Cotton is an ancient fibre known for its versatility, natural comfort and performance. Since the pre Christian era, cotton is woven with matchless skill and its fame spread across various countries. Cotton pieces are said to be found in the tombs in Egypt and Peru. Cotton pieces were found in a Mexican cave which is believed to be around 7000 years old. Herodotus has described cotton as tree wool and cotton plants as a wild tree which has fruits of wool. Such is the enthralling virtue of cotton.

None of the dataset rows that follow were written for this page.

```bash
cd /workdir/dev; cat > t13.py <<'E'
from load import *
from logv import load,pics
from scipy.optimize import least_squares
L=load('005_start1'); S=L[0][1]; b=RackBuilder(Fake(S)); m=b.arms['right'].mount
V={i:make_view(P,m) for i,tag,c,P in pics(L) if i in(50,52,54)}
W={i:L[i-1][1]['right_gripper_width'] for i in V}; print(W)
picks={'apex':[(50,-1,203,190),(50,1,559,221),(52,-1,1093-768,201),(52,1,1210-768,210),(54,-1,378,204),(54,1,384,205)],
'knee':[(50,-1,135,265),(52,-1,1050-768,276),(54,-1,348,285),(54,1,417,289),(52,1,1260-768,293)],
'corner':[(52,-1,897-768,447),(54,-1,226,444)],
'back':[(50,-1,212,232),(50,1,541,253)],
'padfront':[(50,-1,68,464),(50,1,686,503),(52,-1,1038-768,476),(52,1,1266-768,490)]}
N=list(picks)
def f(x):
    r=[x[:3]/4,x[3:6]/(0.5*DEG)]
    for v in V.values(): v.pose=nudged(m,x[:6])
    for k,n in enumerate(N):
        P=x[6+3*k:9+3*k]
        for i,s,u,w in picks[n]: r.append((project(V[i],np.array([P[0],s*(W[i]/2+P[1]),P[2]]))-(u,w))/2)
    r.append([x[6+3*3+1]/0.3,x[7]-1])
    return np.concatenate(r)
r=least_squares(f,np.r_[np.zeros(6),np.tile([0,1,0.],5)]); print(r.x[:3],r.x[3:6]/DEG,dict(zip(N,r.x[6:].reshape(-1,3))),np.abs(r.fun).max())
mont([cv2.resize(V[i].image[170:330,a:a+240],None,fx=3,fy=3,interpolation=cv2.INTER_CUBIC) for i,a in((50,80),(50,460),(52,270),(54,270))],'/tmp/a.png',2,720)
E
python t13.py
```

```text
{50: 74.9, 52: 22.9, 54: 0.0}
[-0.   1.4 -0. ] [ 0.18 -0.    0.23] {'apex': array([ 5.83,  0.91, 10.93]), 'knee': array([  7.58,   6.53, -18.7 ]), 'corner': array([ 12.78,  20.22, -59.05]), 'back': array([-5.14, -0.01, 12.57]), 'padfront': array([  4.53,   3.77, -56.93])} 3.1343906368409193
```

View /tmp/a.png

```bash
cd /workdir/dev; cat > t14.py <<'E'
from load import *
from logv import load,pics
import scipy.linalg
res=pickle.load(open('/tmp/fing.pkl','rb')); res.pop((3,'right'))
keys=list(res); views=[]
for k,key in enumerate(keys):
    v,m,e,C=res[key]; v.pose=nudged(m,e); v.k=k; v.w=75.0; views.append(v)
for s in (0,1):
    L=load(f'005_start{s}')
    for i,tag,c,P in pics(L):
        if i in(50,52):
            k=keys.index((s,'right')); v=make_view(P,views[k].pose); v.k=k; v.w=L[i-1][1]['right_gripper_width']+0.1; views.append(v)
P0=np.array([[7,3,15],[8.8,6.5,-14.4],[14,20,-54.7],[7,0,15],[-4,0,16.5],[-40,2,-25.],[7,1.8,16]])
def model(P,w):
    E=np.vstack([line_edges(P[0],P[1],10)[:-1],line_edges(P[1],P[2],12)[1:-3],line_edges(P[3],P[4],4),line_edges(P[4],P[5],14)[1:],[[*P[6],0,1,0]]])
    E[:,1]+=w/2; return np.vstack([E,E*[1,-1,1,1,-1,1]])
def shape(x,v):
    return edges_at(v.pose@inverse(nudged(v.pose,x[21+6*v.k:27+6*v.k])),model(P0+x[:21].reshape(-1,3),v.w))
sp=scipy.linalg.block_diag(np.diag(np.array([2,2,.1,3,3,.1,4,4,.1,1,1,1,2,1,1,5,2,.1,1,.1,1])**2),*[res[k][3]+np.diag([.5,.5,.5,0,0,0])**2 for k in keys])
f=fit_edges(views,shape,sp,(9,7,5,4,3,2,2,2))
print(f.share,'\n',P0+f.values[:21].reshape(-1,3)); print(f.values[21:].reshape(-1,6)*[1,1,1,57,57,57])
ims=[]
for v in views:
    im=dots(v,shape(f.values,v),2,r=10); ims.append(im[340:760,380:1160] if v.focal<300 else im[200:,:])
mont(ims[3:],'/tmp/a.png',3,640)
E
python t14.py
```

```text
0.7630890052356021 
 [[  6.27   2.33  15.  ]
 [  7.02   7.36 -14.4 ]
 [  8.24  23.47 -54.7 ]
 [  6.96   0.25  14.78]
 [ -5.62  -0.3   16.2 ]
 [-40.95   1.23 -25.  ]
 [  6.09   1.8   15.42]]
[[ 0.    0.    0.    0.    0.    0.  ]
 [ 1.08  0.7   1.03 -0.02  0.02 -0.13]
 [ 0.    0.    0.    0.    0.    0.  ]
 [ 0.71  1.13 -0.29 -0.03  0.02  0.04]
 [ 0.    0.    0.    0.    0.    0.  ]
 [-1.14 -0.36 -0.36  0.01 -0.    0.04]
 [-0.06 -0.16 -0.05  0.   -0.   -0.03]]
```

Various Retail Applications of Cotton:


Cotton is primarily made into yarns and threads to be used in the manufacture of clothing that constitutes to 60 percent of the cotton consumption. It is also used to make home furnishings like cushions, mattresses etc.

Cotton outputs:


  • Apparels - that are 100 percent cotton and also a fine blend of other fibres.
  • Home textiles - curtains, cushions, draperies, rugs etc.
  • Medical, surgical, and sanitary products.
  • Industrial abrasives.
  • Book bindings.
  • Accessories like handbags, shoes etc.


Various products are made from cotton. 63 percent of the cotton fibres are used in apparel manufacturing, 29 percent in home furnishings, and 8 percent in manufacturing of Industrial products. The fibre that is separated from cotton called lint is used for making fabrics, automobile products, cords etc. The linters obtained from cotton seeds are rich in cellulose. Fibres taken from the cotton plant is used for making paper, cardboard etc. Hull of cotton is used as fertilizer. Cotton is an important fibre for the manufacturing of towels, wash clothes; bath robes etc and contribute to nearly 100 percent of the total market. It is used to manufacture every type of clothing including in-flight space suits, and has a major contribution towards boys and mens clothing with more than 70 percent of the market with jeans, jackets and other garments.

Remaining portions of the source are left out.